Take the Mayo Clinic, a top-tier U.S. hospital, as an example. It has numerous standardized guidelines, such as diagnostic pathways for lung cancer. However, the standards it adopts are integrated from cases and experience, forming “Mayo’s standards,” which are not universal standards. Zhang Shaodian believes, “In clinical diagnosis and treatment, true standardization cannot be achieved simply by policymakers and technology companies issuing a set of standards, because clinical practice inherently requires a degree of personalization.”
“Facing the data generated by medical institutions in the context of personalized clinical diagnosis and treatment, ‘if we do not perform medical natural language processing based on deep learning to structure and standardize the data, a lot of valuable historical data will remain dormant in hospital databases, unable to be more effectively mined and utilized, nor can real-time management be achieved,’ said Zhang Shaodian.”
The first step for medical AI is to leverage technology to structure and standardize data, thereby creating high-value data assets that can be utilized by hospitals and physicians.
In addition, Zhang Shaodian introduced that medical AI, through machine learning methods and training with massive high-value data, can empower doctors and healthcare professionals.
For instance, to prevent pulmonary embolism, nurses in high-risk departments must spend considerable time each day assessing the risk of lower extremity venous thromboembolism for every inpatient.

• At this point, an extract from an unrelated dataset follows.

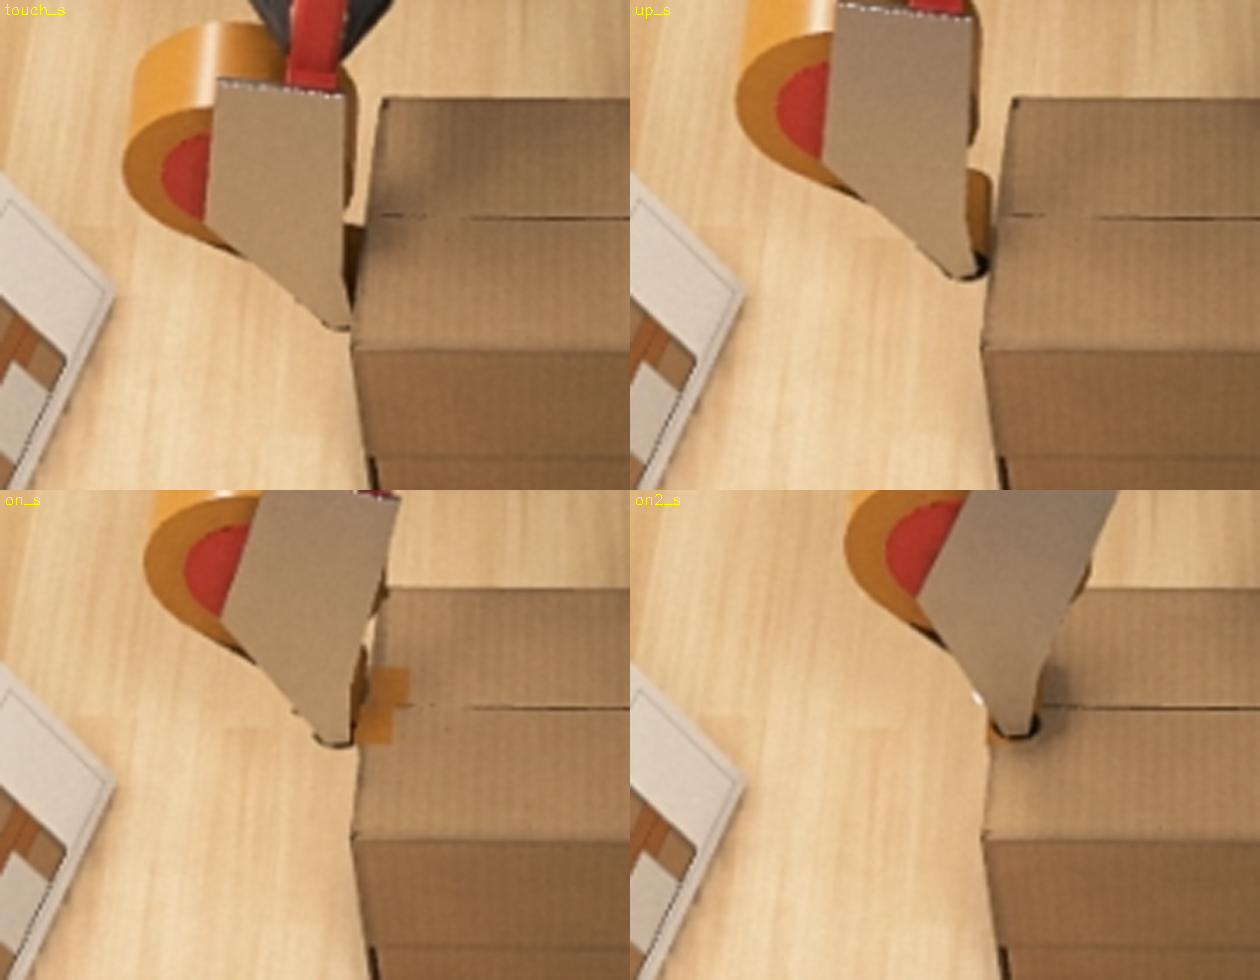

With the integration of AI, not only is a significant amount of nursing time saved, but more importantly, the system can issue early warnings when patients are at risk of developing venous thromboembolism, prompting physicians to intervene. Furthermore, it can recommend treatment options for clinical reference following the alert.
“The final step is implementation. Although many artificial intelligence technologies remain confined to the laboratory stage and are not yet applicable in clinical settings, only by starting with small, targeted entry points can we continuously improve healthcare efficiency, help alleviate, and gradually resolve the scarcity of high-quality medical resources in China,” said Zhang Shaodian.
Today, SYNYI·AI has completed its second year of operations. This AI enterprise started with medical data, focusing on medical data governance, medical data mining, and medical natural language processing. For scientific research, it provides doctors with an integrated research platform to enhance the capabilities of precision medicine research. For clinical practice, it offers a clinical diagnosis and treatment decision support system to standardize doctors' behaviors in the workflow. For management, it provides hospital administrators and medical affairs departments with an in-hospital disease quality control platform to optimize the allocation of medical resources within hospitals and improve healthcare quality.
Currently, SYNYI·AI’s products have been deployed in nearly 30 Grade A tertiary hospitals. Renowned institutions such as Shanghai Children’s Medical Center, Shanghai Tenth People’s Hospital, Shanghai Chest Hospital, and Children’s Hospital of Fudan University have all established partnerships with SYNYI·AI.
To sustain its R&D leadership in the industry and deliver more robust sector-specific solutions, SYNYI·AI has engaged in deep collaboration and joint development with the Clinical Research Center of Shanghai Jiao Tong University School of Medicine, the Center for Medical Informatics at Peking University Health Science Center, the Department of Biomedical Informatics at Columbia University, and Weill Cornell Medicine. Focusing on areas such as data governance and mining, as well as medical natural language processing, the company promptly translates cutting-edge scientific achievements into practical industry applications, continuously addressing critical challenges and pain points in healthcare and leading the transformation toward smart healthcare.